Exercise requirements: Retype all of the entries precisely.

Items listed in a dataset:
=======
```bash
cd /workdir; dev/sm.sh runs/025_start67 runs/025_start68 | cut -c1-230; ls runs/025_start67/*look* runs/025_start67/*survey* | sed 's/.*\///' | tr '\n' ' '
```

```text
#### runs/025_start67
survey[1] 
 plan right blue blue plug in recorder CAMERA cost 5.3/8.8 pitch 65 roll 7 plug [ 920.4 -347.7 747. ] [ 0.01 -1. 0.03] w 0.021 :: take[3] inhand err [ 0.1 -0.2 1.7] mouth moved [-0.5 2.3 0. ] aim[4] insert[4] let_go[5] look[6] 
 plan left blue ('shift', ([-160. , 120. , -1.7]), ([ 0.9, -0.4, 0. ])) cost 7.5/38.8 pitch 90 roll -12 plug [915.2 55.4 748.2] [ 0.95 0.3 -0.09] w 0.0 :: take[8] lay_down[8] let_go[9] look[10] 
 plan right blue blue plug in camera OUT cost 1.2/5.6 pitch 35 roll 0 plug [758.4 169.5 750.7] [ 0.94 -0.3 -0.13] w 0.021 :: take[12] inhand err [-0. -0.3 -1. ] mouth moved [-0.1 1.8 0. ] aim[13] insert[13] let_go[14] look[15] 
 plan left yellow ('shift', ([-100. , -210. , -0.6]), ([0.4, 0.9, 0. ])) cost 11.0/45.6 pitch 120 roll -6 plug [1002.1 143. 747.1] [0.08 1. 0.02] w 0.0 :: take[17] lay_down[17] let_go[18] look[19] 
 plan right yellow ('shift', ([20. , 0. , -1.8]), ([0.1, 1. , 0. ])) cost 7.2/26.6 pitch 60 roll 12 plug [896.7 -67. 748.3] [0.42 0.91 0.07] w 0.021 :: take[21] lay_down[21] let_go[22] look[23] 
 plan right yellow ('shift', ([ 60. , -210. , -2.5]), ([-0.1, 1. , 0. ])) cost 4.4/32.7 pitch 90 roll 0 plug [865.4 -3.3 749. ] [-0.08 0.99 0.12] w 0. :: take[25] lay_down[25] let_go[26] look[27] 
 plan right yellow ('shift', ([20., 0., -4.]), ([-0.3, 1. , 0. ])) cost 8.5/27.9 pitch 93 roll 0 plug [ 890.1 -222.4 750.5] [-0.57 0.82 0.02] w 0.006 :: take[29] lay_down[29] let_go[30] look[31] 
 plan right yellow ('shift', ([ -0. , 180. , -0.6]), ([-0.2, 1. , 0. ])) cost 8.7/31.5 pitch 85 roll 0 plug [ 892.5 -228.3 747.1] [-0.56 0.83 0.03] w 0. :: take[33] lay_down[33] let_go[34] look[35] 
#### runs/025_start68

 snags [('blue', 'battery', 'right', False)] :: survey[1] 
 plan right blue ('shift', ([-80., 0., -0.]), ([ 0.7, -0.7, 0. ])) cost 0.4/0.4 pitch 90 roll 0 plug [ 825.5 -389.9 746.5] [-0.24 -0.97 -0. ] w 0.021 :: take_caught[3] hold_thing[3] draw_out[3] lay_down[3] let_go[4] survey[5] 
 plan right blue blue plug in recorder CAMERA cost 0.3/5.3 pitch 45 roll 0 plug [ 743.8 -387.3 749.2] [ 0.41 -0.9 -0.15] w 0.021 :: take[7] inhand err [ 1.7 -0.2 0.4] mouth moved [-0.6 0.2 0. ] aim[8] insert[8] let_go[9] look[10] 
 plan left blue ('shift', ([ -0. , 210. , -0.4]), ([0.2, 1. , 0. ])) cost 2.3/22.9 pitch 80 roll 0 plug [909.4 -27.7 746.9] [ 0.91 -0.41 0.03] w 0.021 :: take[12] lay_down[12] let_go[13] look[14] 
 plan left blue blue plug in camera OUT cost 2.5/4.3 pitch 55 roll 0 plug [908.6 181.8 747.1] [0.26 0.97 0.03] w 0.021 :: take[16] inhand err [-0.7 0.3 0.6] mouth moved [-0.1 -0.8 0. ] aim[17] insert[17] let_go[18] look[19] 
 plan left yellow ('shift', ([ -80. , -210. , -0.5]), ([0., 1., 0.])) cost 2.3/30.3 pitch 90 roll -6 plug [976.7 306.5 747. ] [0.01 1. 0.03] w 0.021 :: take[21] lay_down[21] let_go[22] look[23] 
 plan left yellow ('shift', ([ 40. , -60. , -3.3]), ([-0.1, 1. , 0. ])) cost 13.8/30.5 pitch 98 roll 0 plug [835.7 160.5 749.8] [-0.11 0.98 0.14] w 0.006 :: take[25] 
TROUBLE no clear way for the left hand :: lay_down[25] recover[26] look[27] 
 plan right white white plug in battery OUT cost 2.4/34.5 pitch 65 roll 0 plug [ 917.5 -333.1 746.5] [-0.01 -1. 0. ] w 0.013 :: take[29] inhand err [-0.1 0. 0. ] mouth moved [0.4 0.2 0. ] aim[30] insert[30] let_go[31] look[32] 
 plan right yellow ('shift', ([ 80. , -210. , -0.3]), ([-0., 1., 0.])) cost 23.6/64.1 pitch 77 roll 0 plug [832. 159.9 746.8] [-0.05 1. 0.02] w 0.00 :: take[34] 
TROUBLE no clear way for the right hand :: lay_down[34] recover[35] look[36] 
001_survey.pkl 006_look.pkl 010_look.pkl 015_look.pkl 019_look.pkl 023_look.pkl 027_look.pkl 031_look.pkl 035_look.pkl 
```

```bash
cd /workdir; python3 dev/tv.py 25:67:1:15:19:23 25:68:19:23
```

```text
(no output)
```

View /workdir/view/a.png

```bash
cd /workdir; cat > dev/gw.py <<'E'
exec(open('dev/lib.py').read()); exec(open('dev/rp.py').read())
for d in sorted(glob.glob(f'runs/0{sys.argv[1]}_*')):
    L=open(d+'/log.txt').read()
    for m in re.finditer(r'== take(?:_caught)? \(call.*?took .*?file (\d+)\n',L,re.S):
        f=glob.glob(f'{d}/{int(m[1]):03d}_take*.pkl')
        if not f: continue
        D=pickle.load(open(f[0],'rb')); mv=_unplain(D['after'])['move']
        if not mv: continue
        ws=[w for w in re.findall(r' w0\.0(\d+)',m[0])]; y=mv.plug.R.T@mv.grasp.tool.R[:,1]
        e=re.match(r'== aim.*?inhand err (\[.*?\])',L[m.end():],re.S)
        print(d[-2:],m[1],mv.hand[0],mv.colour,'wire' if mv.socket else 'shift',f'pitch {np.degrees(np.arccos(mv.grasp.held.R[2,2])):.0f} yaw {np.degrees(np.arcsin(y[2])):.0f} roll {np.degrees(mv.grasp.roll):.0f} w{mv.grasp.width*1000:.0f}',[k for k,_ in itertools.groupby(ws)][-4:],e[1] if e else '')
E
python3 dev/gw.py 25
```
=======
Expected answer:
```bash
cd /workdir; dev/sm.sh runs/025_start67 runs/025_start68 | cut -c1-230; ls runs/025_start67/*look* runs/025_start67/*survey* | sed 's/.*\///' | tr '\n' ' '
```

```text
#### runs/025_start67
survey[1] 
 plan right blue blue plug in recorder CAMERA cost 5.3/8.8 pitch 65 roll 7 plug [ 920.4 -347.7 747. ] [ 0.01 -1. 0.03] w 0.021 :: take[3] inhand err [ 0.1 -0.2 1.7] mouth moved [-0.5 2.3 0. ] aim[4] insert[4] let_go[5] look[6] 
 plan left blue ('shift', ([-160. , 120. , -1.7]), ([ 0.9, -0.4, 0. ])) cost 7.5/38.8 pitch 90 roll -12 plug [915.2 55.4 748.2] [ 0.95 0.3 -0.09] w 0.0 :: take[8] lay_down[8] let_go[9] look[10] 
 plan right blue blue plug in camera OUT cost 1.2/5.6 pitch 35 roll 0 plug [758.4 169.5 750.7] [ 0.94 -0.3 -0.13] w 0.021 :: take[12] inhand err [-0. -0.3 -1. ] mouth moved [-0.1 1.8 0. ] aim[13] insert[13] let_go[14] look[15] 
 plan left yellow ('shift', ([-100. , -210. , -0.6]), ([0.4, 0.9, 0. ])) cost 11.0/45.6 pitch 120 roll -6 plug [1002.1 143. 747.1] [0.08 1. 0.02] w 0.0 :: take[17] lay_down[17] let_go[18] look[19] 
 plan right yellow ('shift', ([20. , 0. , -1.8]), ([0.1, 1. , 0. ])) cost 7.2/26.6 pitch 60 roll 12 plug [896.7 -67. 748.3] [0.42 0.91 0.07] w 0.021 :: take[21] lay_down[21] let_go[22] look[23] 
 plan right yellow ('shift', ([ 60. , -210. , -2.5]), ([-0.1, 1. , 0. ])) cost 4.4/32.7 pitch 90 roll 0 plug [865.4 -3.3 749. ] [-0.08 0.99 0.12] w 0. :: take[25] lay_down[25] let_go[26] look[27] 
 plan right yellow ('shift', ([20., 0., -4.]), ([-0.3, 1. , 0. ])) cost 8.5/27.9 pitch 93 roll 0 plug [ 890.1 -222.4 750.5] [-0.57 0.82 0.02] w 0.006 :: take[29] lay_down[29] let_go[30] look[31] 
 plan right yellow ('shift', ([ -0. , 180. , -0.6]), ([-0.2, 1. , 0. ])) cost 8.7/31.5 pitch 85 roll 0 plug [ 892.5 -228.3 747.1] [-0.56 0.83 0.03] w 0. :: take[33] lay_down[33] let_go[34] look[35] 
#### runs/025_start68

 snags [('blue', 'battery', 'right', False)] :: survey[1] 
 plan right blue ('shift', ([-80., 0., -0.]), ([ 0.7, -0.7, 0. ])) cost 0.4/0.4 pitch 90 roll 0 plug [ 825.5 -389.9 746.5] [-0.24 -0.97 -0. ] w 0.021 :: take_caught[3] hold_thing[3] draw_out[3] lay_down[3] let_go[4] survey[5] 
 plan right blue blue plug in recorder CAMERA cost 0.3/5.3 pitch 45 roll 0 plug [ 743.8 -387.3 749.2] [ 0.41 -0.9 -0.15] w 0.021 :: take[7] inhand err [ 1.7 -0.2 0.4] mouth moved [-0.6 0.2 0. ] aim[8] insert[8] let_go[9] look[10] 
 plan left blue ('shift', ([ -0. , 210. , -0.4]), ([0.2, 1. , 0. ])) cost 2.3/22.9 pitch 80 roll 0 plug [909.4 -27.7 746.9] [ 0.91 -0.41 0.03] w 0.021 :: take[12] lay_down[12] let_go[13] look[14] 
 plan left blue blue plug in camera OUT cost 2.5/4.3 pitch 55 roll 0 plug [908.6 181.8 747.1] [0.26 0.97 0.03] w 0.021 :: take[16] inhand err [-0.7 0.3 0.6] mouth moved [-0.1 -0.8 0. ] aim[17] insert[17] let_go[18] look[19] 
 plan left yellow ('shift', ([ -80. , -210. , -0.5]), ([0., 1., 0.])) cost 2.3/30.3 pitch 90 roll -6 plug [976.7 306.5 747. ] [0.01 1. 0.03] w 0.021 :: take[21] lay_down[21] let_go[22] look[23] 
 plan left yellow ('shift', ([ 40. , -60. , -3.3]), ([-0.1, 1. , 0. ])) cost 13.8/30.5 pitch 98 roll 0 plug [835.7 160.5 749.8] [-0.11 0.98 0.14] w 0.006 :: take[25] 
TROUBLE no clear way for the left hand :: lay_down[25] recover[26] look[27] 
 plan right white white plug in battery OUT cost 2.4/34.5 pitch 65 roll 0 plug [ 917.5 -333.1 746.5] [-0.01 -1. 0. ] w 0.013 :: take[29] inhand err [-0.1 0. 0. ] mouth moved [0.4 0.2 0. ] aim[30] insert[30] let_go[31] look[32] 
 plan right yellow ('shift', ([ 80. , -210. , -0.3]), ([-0., 1., 0.])) cost 23.6/64.1 pitch 77 roll 0 plug [832. 159.9 746.8] [-0.05 1. 0.02] w 0.00 :: take[34] 
TROUBLE no clear way for the right hand :: lay_down[34] recover[35] look[36] 
001_survey.pkl 006_look.pkl 010_look.pkl 015_look.pkl 019_look.pkl 023_look.pkl 027_look.pkl 031_look.pkl 035_look.pkl 
```

```bash
cd /workdir; python3 dev/tv.py 25:67:1:15:19:23 25:68:19:23
```

```text
(no output)
```

View /workdir/view/a.png

```bash
cd /workdir; cat > dev/gw.py <<'E'
exec(open('dev/lib.py').read()); exec(open('dev/rp.py').read())
for d in sorted(glob.glob(f'runs/0{sys.argv[1]}_*')):
    L=open(d+'/log.txt').read()
    for m in re.finditer(r'== take(?:_caught)? \(call.*?took .*?file (\d+)\n',L,re.S):
        f=glob.glob(f'{d}/{int(m[1]):03d}_take*.pkl')
        if not f: continue
        D=pickle.load(open(f[0],'rb')); mv=_unplain(D['after'])['move']
        if not mv: continue
        ws=[w for w in re.findall(r' w0\.0(\d+)',m[0])]; y=mv.plug.R.T@mv.grasp.tool.R[:,1]
        e=re.match(r'== aim.*?inhand err (\[.*?\])',L[m.end():],re.S)
        print(d[-2:],m[1],mv.hand[0],mv.colour,'wire' if mv.socket else 'shift',f'pitch {np.degrees(np.arccos(mv.grasp.held.R[2,2])):.0f} yaw {np.degrees(np.arcsin(y[2])):.0f} roll {np.degrees(mv.grasp.roll):.0f} w{mv.grasp.width*1000:.0f}',[k for k,_ in itertools.groupby(ws)][-4:],e[1] if e else '')
E
python3 dev/gw.py 25
```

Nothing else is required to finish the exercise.